10.13.2007

Dying for dollars

I'm worth more dead than alive.

We recently received one of those semi-annual pension plan statements that shows how much I can expect to make from Social Security and other funds when I retire. Included in the figures was the amount my family would receive per month if I kick the bucket before retirement.

The amount, based on my salary back in the days when I worked a regular 9-to-5 job, is substantially more than I average per month now. Worse yet, my wife was the one who noticed this while doing the household paperwork. She laughingly called it to my attention, but I didn't like the gleam in her eye. I won't be standing next to her on any subway platforms anytime soon, just in case.

One of the grim realities of the movement toward working at home is often a plunge in income. Telecommuters who move their existing jobs home from the office may not experience this, but the rest of us, those who take a flyer on a whole new career, can expect a certain amount of paycheck shock.

This is particularly tough for men, who've been socialized to base their worth on the size of their incomes. We want to be able to flaunt our large, manly paychecks, to wave them under the noses of lesser men. We're supposed to buy expensive toys, such as Porsches and Rolexes and titanium golf clubs. We want women to see us as desirable mating prospects and we foolishly think the size of our wallets matters.

Let's face it: When a man bails out of the workaday world to start a business or (God forbid) a writing career at home, he essentially has chosen unemployment. And no matter how hard he works or how clean he keeps the house or how well he raises the children, his income suffers, at least in the short term.

It's been three years since I left a newspaper job to work at home. I've published a few books during that time and I write this column and I teach a little, trying to cobble together a living. But the fact is, the money still doesn't roll in regularly as it did when I was working full-time. It comes in spurts, sometimes unexpectedly. I'll go along for weeks with no income, then a check will arrive in the mail and I'll once again feel as if I'm contributing to the household income. But it might be weeks (or months) until the next payday.

No one checks his mailbox more frequently than a freelance writer.

I work as hard as I ever did. I spend hours at the computer every day (between trips to the laundry room), banging on the keyboard, herding words. I've got book deals brewing, networking conferences scheduled, honors coming my way. My career is going fine in every way, except that my family would be better off financially if I went under a bus.

I don't mean to whine. I chose this situation and I'm (mostly) happy with it. But at some point all of us parents who work at home have to face the music: We're on the Daddy/Mommy Track, and our financial rewards won't measure up to those who can pour their every waking hour into a career.

How to cope?

We have to find other rewards. The laughter of children who are growing tall and trustworthy. Finishing the laundry and finding that all the socks match. The aroma of brownies in the oven.
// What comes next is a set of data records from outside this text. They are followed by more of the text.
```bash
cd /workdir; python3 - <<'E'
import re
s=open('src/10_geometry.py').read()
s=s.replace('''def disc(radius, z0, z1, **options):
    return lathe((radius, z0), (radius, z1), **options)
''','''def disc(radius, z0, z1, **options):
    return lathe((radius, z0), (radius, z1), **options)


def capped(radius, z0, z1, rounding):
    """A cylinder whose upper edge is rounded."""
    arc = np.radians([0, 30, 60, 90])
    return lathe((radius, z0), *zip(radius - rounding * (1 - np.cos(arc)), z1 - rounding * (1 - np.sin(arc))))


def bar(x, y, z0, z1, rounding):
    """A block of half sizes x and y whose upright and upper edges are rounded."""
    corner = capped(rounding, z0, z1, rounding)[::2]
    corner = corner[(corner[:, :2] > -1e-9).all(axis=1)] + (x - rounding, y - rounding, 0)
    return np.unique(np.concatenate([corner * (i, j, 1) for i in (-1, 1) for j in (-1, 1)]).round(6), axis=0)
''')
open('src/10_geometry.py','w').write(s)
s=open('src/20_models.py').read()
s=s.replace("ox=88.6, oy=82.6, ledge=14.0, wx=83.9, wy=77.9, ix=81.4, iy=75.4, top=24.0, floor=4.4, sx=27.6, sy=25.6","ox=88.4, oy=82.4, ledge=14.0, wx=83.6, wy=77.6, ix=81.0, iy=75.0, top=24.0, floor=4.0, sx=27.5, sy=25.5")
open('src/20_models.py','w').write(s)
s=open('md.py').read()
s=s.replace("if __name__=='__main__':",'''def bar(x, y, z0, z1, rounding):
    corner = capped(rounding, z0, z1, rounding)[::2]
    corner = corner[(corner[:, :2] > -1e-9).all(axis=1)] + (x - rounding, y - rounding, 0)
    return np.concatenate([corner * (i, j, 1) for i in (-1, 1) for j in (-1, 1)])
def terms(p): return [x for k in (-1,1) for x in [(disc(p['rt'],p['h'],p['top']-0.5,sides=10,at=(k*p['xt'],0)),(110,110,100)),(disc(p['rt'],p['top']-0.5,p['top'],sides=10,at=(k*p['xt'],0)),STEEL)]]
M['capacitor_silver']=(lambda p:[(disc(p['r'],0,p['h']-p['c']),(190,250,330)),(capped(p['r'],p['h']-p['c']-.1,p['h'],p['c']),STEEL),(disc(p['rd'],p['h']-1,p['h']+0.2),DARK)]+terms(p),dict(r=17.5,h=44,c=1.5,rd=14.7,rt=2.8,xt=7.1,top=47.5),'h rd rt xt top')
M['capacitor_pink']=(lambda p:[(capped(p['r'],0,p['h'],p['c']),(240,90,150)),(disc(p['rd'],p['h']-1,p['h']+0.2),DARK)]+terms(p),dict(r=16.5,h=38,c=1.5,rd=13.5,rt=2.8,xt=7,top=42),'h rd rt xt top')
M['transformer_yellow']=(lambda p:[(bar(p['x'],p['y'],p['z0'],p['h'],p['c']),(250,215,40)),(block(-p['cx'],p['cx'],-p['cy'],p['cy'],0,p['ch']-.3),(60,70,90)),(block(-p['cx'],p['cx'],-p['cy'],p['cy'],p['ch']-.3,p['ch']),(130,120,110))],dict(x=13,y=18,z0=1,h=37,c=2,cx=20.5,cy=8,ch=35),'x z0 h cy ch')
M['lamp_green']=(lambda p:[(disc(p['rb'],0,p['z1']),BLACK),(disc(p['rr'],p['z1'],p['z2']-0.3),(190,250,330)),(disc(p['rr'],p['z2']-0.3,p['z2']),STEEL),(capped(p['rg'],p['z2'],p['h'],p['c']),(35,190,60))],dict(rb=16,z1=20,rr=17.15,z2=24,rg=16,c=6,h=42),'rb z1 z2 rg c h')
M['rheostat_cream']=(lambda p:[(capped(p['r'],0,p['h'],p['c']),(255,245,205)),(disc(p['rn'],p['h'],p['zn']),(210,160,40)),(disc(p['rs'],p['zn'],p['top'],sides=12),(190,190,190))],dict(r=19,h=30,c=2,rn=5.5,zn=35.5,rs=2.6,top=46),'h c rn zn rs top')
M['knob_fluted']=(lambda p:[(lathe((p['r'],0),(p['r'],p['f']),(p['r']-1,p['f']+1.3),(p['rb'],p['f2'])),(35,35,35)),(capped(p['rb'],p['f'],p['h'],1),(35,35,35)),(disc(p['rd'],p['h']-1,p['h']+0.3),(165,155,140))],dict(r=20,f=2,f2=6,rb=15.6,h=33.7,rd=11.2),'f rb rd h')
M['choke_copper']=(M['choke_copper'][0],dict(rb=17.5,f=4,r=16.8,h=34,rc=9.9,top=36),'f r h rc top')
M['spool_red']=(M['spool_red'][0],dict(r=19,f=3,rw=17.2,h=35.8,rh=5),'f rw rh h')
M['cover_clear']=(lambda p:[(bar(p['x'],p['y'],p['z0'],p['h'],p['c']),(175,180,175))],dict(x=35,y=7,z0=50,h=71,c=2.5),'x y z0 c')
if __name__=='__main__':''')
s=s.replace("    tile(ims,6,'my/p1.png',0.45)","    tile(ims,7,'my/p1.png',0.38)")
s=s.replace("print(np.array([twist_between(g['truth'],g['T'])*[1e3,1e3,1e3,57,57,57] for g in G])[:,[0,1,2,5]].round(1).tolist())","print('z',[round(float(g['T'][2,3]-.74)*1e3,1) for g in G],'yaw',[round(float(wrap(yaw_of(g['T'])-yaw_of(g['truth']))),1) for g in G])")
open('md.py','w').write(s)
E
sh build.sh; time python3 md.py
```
Going years without wearing a necktie.

They're not lucrative, these little Kodak Moments. But string enough of them together, and you've got a full life, one brimming with reminders that money isn't the most important thing, that you provide for your family in countless other ways. That everyone's better off with you at home, taking care of things, managing the household, being happy.

Guess I'll keep looking both ways before I cross the street.